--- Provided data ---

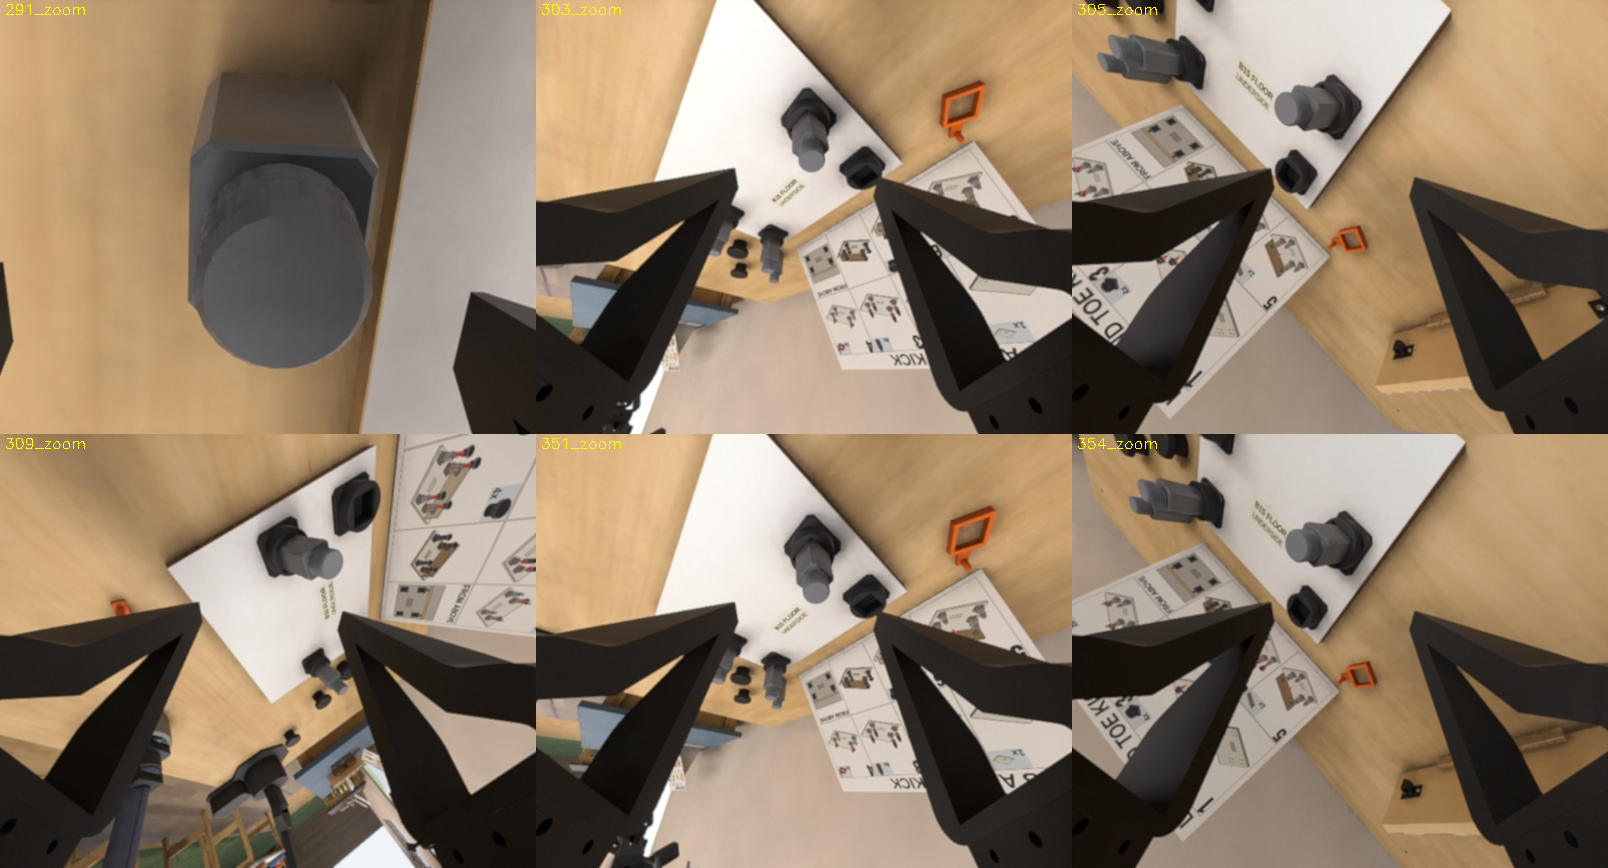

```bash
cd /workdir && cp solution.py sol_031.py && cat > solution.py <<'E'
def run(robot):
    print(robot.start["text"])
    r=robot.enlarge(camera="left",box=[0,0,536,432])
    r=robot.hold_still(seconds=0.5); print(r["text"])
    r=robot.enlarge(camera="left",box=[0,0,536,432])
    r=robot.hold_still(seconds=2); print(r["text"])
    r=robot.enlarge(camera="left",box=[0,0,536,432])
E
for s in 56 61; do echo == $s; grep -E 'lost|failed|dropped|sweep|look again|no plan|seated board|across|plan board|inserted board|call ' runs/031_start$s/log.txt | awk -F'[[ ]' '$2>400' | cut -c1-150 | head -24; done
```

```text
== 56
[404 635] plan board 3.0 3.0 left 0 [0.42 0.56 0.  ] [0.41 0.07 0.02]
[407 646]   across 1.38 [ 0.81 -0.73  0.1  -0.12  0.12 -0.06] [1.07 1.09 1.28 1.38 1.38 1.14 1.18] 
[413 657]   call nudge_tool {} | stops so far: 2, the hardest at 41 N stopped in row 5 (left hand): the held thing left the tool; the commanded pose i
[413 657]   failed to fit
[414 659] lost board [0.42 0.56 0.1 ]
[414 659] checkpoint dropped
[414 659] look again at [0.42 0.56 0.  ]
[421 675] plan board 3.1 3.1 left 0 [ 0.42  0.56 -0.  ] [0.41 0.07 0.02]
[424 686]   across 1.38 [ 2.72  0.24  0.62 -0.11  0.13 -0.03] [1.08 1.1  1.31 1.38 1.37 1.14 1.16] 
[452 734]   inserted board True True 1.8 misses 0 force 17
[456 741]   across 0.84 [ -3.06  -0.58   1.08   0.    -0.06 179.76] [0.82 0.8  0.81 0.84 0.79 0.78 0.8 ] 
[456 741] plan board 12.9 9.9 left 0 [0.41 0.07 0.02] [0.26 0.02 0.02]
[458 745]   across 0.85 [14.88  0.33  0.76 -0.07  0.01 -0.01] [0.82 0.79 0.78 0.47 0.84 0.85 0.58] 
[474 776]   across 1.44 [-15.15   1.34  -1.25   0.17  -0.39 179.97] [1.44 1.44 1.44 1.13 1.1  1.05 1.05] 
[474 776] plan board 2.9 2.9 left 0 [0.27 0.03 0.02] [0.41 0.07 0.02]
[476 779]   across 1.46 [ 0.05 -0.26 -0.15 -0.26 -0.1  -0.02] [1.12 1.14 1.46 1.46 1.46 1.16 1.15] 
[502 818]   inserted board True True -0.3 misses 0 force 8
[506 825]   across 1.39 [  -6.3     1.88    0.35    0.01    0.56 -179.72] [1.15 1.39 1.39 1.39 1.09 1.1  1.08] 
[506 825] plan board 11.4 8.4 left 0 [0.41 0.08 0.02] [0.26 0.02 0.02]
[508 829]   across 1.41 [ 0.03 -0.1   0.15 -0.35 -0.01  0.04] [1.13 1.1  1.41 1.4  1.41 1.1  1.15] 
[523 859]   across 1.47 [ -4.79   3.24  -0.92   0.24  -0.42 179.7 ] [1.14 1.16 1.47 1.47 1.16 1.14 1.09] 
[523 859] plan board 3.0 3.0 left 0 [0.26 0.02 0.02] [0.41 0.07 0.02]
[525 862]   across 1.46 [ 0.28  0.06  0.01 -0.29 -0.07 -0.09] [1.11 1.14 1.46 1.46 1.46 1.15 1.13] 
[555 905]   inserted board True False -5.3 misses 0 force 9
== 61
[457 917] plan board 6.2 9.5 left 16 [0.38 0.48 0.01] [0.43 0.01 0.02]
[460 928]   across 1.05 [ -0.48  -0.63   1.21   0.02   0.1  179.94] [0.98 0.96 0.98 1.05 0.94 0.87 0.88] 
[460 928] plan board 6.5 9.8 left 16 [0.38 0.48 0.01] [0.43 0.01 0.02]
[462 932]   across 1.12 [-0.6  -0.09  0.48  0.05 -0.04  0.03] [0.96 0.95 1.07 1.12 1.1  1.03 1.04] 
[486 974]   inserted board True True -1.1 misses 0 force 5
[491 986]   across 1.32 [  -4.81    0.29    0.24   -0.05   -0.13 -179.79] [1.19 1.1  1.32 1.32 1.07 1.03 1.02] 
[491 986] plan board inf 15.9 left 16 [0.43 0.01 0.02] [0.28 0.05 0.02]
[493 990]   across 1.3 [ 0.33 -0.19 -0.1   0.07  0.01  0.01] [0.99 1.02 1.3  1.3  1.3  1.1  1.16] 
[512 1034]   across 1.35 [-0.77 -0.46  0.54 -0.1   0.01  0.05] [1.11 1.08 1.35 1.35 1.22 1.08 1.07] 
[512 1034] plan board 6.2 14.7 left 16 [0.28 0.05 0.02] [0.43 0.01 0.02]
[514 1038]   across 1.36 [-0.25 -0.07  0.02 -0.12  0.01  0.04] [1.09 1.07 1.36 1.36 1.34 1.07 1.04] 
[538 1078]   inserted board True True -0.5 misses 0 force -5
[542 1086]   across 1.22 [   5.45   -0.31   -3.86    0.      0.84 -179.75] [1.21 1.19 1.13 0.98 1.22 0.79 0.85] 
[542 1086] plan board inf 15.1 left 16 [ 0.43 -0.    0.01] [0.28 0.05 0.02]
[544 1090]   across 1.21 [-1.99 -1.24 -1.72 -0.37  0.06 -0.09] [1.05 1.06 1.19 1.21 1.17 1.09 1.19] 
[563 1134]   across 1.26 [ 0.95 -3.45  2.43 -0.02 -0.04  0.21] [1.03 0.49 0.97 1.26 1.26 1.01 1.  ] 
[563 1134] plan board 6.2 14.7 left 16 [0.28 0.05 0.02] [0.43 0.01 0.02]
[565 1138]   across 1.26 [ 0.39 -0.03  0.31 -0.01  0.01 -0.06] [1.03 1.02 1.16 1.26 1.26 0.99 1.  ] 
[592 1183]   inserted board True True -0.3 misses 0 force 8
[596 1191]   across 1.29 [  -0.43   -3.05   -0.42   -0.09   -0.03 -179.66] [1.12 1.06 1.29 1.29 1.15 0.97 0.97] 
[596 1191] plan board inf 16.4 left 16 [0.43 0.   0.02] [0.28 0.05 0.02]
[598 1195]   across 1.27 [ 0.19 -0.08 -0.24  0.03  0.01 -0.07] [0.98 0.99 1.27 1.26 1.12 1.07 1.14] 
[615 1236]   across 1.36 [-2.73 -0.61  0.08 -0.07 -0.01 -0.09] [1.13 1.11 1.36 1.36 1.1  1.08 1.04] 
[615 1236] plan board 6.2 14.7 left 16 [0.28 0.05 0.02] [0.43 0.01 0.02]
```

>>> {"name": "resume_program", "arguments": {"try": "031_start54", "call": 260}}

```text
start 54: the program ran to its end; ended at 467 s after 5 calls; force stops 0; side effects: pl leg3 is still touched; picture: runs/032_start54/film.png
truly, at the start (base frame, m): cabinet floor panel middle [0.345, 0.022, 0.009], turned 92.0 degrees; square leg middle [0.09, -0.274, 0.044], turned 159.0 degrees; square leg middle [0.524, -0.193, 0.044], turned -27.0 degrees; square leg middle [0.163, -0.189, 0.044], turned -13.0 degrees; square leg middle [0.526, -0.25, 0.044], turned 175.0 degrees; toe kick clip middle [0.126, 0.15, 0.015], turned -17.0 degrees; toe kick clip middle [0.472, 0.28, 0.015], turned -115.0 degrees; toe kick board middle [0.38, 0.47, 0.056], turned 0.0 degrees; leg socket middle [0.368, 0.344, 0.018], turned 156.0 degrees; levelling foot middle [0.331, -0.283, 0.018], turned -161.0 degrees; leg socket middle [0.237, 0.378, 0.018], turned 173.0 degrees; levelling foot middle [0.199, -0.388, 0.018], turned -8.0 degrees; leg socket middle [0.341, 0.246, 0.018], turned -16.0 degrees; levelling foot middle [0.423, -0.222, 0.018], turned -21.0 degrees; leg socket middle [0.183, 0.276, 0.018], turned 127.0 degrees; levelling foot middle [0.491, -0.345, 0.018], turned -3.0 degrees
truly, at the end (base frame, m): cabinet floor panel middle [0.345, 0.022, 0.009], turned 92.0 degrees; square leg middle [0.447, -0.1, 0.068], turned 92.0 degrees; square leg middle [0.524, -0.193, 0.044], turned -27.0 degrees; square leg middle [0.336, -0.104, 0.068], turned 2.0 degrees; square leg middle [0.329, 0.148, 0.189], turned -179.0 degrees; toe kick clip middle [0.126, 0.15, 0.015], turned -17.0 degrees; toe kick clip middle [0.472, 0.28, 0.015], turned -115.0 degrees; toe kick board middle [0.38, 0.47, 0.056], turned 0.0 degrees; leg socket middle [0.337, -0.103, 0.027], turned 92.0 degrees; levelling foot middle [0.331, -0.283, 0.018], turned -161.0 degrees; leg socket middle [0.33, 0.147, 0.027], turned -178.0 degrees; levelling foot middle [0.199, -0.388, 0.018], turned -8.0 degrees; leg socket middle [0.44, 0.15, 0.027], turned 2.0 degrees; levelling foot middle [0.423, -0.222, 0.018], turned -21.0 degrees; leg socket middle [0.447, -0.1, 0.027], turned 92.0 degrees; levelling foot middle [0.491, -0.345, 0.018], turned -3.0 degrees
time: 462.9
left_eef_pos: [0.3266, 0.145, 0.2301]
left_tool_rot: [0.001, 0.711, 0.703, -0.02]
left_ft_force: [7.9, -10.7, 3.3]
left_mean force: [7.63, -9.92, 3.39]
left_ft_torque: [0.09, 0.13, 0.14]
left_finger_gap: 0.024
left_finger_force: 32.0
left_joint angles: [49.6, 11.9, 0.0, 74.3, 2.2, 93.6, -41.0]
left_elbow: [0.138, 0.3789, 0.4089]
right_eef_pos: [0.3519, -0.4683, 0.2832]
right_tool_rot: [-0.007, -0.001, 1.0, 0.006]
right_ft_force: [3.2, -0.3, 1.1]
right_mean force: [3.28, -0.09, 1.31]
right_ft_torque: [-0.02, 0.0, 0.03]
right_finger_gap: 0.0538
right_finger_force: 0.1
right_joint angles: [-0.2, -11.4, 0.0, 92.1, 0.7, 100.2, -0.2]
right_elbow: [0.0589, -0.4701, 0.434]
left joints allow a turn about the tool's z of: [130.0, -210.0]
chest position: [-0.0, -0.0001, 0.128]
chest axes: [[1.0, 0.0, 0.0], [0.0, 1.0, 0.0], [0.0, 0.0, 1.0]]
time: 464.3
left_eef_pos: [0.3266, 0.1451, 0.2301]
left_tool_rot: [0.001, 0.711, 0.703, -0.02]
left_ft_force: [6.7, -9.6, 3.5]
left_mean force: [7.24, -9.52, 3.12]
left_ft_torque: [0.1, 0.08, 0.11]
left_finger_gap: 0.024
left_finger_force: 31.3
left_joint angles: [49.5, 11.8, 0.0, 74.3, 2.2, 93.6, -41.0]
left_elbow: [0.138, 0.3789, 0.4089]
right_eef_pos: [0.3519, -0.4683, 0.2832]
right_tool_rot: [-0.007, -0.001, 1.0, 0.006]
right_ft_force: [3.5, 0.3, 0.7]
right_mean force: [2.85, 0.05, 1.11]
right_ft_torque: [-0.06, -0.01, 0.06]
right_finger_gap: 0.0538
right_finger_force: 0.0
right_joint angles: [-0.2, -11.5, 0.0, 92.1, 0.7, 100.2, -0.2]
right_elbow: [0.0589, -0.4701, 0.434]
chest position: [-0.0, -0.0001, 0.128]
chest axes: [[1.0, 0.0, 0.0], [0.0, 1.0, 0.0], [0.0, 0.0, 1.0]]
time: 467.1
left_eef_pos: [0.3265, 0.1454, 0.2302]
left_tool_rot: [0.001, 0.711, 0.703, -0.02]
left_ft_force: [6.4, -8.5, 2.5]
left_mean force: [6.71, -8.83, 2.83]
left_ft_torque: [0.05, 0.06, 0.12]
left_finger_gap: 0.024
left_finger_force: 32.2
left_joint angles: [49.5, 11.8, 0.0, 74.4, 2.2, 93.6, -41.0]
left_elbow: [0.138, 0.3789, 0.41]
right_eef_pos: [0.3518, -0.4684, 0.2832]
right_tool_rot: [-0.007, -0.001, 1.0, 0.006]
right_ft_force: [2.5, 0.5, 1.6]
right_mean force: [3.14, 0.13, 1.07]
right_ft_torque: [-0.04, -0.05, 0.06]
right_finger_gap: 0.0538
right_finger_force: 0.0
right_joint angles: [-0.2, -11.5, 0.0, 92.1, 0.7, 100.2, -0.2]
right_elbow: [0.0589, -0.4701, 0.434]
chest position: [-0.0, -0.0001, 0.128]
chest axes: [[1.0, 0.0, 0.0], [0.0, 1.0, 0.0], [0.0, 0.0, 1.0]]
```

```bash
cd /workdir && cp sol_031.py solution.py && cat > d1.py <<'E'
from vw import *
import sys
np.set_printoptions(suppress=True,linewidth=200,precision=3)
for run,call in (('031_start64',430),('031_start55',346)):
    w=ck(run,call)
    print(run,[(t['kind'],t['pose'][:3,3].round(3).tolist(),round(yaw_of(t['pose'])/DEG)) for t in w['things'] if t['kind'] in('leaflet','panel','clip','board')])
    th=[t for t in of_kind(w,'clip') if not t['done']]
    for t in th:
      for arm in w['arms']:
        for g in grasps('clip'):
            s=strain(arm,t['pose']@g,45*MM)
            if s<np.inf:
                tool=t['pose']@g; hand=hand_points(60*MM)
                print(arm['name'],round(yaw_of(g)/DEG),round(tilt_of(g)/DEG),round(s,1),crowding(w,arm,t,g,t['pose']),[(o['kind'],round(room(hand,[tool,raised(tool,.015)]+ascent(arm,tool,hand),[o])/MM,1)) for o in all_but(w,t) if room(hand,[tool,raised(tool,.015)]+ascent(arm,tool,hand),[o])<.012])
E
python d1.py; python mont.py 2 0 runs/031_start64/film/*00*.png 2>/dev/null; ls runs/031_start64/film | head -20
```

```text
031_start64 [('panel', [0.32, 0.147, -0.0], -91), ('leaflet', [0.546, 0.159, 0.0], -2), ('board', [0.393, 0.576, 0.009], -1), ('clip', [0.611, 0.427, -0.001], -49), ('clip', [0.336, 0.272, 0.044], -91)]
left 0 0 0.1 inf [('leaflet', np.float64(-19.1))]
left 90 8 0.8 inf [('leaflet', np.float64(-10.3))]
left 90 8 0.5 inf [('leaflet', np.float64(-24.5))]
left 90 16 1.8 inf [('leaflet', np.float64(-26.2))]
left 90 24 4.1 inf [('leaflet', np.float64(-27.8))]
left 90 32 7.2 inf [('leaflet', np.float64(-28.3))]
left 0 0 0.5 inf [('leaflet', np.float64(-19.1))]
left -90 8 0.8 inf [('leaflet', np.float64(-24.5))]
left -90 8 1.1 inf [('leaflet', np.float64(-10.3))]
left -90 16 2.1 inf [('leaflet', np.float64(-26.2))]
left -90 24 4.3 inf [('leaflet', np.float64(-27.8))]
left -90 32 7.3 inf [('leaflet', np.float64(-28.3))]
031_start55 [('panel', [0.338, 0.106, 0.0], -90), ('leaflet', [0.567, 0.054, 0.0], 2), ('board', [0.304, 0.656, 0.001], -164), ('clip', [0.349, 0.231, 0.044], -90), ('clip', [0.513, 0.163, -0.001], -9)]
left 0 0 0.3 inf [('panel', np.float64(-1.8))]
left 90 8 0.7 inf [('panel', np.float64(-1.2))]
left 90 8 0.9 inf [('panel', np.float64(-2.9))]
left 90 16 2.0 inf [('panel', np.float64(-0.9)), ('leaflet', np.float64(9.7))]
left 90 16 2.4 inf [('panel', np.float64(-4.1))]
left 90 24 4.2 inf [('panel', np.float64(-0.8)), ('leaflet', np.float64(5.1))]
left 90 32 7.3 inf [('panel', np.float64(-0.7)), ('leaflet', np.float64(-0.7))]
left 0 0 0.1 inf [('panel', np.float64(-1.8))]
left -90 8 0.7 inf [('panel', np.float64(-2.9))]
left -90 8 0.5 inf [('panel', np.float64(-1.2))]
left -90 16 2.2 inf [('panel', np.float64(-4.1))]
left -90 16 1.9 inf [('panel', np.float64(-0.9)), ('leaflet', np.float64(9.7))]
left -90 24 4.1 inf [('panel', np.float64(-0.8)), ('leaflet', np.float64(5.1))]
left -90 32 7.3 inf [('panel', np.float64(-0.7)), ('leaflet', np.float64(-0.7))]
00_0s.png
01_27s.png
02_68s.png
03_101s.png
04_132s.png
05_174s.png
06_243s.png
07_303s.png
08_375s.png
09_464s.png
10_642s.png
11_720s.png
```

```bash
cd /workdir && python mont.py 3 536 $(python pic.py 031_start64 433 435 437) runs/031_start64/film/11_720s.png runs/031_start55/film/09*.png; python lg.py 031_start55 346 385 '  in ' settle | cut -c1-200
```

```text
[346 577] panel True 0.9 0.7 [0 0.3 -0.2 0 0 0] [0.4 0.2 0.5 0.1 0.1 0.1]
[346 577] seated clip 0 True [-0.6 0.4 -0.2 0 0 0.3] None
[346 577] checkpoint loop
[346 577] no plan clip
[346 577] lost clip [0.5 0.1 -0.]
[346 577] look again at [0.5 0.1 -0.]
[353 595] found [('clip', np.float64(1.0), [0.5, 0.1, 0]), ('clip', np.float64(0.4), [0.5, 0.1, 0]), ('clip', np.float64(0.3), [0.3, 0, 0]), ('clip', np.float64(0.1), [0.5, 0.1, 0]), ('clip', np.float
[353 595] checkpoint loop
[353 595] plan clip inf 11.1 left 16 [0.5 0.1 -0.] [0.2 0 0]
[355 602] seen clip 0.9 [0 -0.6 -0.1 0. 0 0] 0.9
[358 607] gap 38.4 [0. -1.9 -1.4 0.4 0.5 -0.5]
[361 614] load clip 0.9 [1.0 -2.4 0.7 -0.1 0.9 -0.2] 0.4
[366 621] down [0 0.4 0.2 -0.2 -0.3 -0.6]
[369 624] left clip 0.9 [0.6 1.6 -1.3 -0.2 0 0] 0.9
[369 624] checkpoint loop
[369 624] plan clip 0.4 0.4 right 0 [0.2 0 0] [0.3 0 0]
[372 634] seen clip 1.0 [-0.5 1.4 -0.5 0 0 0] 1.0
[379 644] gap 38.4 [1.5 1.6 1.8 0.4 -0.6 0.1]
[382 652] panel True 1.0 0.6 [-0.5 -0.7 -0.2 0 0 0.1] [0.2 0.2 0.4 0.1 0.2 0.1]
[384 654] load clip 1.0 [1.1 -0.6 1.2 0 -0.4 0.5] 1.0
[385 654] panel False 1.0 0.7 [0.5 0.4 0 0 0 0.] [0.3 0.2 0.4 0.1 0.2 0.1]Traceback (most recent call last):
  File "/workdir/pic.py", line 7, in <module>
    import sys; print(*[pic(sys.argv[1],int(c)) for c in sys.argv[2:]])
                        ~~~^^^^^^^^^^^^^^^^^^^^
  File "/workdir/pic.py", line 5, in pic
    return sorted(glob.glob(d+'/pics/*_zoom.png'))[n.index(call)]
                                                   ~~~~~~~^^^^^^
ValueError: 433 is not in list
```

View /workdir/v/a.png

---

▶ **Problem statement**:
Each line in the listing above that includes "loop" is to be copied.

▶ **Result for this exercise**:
[346 577] checkpoint loop
[353 595] checkpoint loop
[369 624] checkpoint loop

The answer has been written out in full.